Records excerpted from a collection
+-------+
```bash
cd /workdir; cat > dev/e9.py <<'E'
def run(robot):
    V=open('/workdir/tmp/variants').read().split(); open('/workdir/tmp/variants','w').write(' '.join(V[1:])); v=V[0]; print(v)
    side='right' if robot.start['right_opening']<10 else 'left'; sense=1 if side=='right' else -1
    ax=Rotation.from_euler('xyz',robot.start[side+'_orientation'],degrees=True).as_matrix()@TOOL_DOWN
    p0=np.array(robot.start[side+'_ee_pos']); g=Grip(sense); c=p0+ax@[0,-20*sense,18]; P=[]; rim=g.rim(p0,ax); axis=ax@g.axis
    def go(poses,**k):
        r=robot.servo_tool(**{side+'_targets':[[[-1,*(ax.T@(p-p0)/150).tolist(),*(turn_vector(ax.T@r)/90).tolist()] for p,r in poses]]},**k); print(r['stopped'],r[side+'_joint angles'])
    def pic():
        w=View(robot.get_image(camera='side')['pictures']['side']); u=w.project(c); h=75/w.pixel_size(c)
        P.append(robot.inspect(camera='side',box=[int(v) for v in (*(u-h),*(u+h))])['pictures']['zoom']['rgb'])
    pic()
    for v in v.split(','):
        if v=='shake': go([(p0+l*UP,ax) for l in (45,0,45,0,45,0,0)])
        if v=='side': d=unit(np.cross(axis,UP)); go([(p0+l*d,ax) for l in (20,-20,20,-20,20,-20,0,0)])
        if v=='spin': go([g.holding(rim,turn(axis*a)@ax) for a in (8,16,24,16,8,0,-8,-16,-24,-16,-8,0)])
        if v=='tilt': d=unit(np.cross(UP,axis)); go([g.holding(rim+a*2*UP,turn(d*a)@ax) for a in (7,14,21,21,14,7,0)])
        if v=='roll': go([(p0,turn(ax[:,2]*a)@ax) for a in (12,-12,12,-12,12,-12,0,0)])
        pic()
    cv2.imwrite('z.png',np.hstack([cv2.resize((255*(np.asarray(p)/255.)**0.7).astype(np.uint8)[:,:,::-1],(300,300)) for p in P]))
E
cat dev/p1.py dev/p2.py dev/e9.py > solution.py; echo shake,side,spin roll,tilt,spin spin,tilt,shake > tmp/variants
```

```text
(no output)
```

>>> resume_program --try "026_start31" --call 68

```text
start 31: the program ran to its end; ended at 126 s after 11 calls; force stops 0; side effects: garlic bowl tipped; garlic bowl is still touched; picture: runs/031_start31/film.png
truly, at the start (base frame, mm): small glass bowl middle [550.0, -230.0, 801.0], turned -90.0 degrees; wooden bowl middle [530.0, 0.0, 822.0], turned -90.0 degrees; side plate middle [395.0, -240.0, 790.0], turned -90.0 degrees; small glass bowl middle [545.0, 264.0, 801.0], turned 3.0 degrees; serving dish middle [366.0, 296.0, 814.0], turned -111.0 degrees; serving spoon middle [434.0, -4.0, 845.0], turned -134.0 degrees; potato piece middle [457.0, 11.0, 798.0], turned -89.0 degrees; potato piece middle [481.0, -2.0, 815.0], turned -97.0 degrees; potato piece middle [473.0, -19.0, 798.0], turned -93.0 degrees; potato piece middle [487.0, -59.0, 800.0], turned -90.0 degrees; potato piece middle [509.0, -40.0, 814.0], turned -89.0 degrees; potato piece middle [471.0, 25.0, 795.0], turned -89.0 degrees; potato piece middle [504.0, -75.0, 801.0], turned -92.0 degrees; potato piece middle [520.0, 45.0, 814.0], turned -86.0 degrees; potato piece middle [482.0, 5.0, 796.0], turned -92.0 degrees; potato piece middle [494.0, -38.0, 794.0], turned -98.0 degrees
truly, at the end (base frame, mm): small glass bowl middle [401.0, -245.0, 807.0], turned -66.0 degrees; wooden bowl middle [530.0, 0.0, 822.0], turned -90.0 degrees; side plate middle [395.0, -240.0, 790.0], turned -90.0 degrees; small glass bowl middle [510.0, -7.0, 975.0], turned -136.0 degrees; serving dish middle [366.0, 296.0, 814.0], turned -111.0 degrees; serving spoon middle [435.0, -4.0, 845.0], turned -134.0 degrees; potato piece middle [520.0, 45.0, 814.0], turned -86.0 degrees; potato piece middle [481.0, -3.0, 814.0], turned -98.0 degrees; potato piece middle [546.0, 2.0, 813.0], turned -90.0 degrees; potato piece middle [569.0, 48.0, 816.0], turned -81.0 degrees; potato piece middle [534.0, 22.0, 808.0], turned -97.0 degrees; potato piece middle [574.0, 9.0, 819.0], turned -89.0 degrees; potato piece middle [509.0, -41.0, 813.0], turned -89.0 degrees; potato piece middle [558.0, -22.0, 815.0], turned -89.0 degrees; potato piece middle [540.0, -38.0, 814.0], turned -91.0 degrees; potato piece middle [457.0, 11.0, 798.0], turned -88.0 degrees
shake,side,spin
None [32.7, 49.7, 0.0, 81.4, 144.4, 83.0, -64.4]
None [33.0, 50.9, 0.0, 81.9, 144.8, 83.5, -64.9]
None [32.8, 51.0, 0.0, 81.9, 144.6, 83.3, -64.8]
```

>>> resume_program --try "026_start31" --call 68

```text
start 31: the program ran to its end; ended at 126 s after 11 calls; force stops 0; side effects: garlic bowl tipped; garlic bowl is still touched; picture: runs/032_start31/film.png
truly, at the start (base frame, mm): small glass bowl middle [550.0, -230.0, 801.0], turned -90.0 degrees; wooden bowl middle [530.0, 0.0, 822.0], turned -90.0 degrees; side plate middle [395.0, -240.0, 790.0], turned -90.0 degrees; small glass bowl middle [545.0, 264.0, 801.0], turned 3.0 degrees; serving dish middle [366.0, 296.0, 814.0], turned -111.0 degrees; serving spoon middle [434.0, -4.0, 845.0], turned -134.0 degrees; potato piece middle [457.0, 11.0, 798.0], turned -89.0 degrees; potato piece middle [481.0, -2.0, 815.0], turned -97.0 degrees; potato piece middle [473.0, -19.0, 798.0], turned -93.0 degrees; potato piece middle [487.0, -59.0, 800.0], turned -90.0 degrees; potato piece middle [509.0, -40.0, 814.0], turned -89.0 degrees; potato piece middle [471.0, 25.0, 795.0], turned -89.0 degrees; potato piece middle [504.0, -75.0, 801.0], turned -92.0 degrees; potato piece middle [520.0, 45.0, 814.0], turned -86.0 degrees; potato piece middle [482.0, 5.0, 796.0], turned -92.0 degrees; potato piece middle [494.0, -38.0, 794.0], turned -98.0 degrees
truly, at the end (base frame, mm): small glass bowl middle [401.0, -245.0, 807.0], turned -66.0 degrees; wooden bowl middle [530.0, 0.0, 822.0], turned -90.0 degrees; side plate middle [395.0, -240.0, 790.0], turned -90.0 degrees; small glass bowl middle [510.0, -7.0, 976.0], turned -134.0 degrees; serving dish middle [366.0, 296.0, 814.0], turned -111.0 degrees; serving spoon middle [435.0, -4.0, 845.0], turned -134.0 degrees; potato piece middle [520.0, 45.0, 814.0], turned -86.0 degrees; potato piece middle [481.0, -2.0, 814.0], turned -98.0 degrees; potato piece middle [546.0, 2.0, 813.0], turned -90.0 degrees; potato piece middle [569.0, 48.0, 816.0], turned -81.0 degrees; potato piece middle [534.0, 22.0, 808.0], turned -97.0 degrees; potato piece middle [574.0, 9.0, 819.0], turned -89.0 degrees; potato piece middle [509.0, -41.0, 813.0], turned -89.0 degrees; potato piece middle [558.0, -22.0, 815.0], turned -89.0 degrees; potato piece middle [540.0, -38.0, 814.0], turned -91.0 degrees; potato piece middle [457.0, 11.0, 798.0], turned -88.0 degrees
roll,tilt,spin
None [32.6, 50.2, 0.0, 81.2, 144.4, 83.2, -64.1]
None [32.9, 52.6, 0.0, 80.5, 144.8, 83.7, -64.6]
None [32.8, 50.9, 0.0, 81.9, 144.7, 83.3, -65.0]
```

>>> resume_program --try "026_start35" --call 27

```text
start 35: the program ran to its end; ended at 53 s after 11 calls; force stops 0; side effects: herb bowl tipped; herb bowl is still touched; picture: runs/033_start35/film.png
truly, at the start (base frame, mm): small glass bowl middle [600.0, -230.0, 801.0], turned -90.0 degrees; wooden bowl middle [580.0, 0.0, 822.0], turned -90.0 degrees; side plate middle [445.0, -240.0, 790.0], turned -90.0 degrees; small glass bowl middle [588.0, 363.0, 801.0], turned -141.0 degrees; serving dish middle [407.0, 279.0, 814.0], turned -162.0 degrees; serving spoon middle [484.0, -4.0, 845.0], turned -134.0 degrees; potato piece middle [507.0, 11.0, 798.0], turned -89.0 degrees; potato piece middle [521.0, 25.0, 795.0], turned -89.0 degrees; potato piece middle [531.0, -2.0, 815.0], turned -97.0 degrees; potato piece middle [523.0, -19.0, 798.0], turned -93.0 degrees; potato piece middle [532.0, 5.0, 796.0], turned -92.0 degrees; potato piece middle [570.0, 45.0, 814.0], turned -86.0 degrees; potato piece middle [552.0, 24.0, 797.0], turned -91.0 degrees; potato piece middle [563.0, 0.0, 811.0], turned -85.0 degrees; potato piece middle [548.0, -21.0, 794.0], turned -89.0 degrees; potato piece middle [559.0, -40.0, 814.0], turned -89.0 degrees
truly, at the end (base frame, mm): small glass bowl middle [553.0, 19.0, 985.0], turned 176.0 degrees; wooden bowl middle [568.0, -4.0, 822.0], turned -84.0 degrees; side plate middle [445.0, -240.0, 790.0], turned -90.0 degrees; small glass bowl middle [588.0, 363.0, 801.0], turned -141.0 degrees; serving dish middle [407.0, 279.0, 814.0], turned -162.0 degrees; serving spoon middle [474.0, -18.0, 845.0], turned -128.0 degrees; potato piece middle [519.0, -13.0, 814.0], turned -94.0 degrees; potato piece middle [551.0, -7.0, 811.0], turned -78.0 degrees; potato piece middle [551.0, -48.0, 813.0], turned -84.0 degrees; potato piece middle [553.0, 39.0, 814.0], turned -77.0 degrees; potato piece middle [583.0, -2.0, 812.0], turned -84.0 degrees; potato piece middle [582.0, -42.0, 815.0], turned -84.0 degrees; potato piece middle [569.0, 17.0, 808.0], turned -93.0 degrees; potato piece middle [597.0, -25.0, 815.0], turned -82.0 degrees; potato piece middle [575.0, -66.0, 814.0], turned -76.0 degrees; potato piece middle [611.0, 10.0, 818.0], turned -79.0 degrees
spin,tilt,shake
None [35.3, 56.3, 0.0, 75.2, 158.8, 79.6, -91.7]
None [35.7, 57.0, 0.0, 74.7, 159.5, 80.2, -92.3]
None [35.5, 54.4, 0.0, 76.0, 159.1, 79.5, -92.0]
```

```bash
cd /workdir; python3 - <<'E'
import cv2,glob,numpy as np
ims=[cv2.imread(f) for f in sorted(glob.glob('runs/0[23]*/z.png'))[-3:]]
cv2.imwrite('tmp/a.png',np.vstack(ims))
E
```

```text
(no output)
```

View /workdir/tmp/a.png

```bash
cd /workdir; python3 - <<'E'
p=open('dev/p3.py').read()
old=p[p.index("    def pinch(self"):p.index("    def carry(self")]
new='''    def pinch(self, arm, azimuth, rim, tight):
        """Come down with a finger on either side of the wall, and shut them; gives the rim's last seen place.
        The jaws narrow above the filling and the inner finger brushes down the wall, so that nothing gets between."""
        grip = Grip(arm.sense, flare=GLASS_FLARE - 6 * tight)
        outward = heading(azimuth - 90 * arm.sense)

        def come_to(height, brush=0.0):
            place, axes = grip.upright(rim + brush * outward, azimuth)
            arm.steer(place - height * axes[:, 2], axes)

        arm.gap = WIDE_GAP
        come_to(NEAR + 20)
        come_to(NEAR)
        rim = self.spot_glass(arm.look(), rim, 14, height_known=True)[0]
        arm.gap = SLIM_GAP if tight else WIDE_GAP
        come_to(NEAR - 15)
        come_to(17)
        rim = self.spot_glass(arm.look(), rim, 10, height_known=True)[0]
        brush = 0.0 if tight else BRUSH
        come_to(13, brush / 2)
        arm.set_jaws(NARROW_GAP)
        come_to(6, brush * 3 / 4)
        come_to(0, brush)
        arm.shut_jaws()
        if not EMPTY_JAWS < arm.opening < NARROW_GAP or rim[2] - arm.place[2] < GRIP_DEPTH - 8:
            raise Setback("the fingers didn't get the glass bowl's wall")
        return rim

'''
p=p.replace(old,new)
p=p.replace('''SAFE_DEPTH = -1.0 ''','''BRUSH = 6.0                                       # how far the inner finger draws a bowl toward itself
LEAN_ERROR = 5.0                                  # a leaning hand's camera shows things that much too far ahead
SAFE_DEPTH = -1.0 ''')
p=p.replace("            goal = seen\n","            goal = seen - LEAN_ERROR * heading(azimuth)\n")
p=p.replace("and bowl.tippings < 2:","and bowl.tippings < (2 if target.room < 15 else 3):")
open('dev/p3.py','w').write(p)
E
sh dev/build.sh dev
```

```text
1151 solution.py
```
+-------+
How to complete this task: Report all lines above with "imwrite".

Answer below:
    cv2.imwrite('z.png',np.hstack([cv2.resize((255*(np.asarray(p)/255.)**0.7).astype(np.uint8)[:,:,::-1],(300,300)) for p in P]))
cv2.imwrite('tmp/a.png',np.vstack(ims))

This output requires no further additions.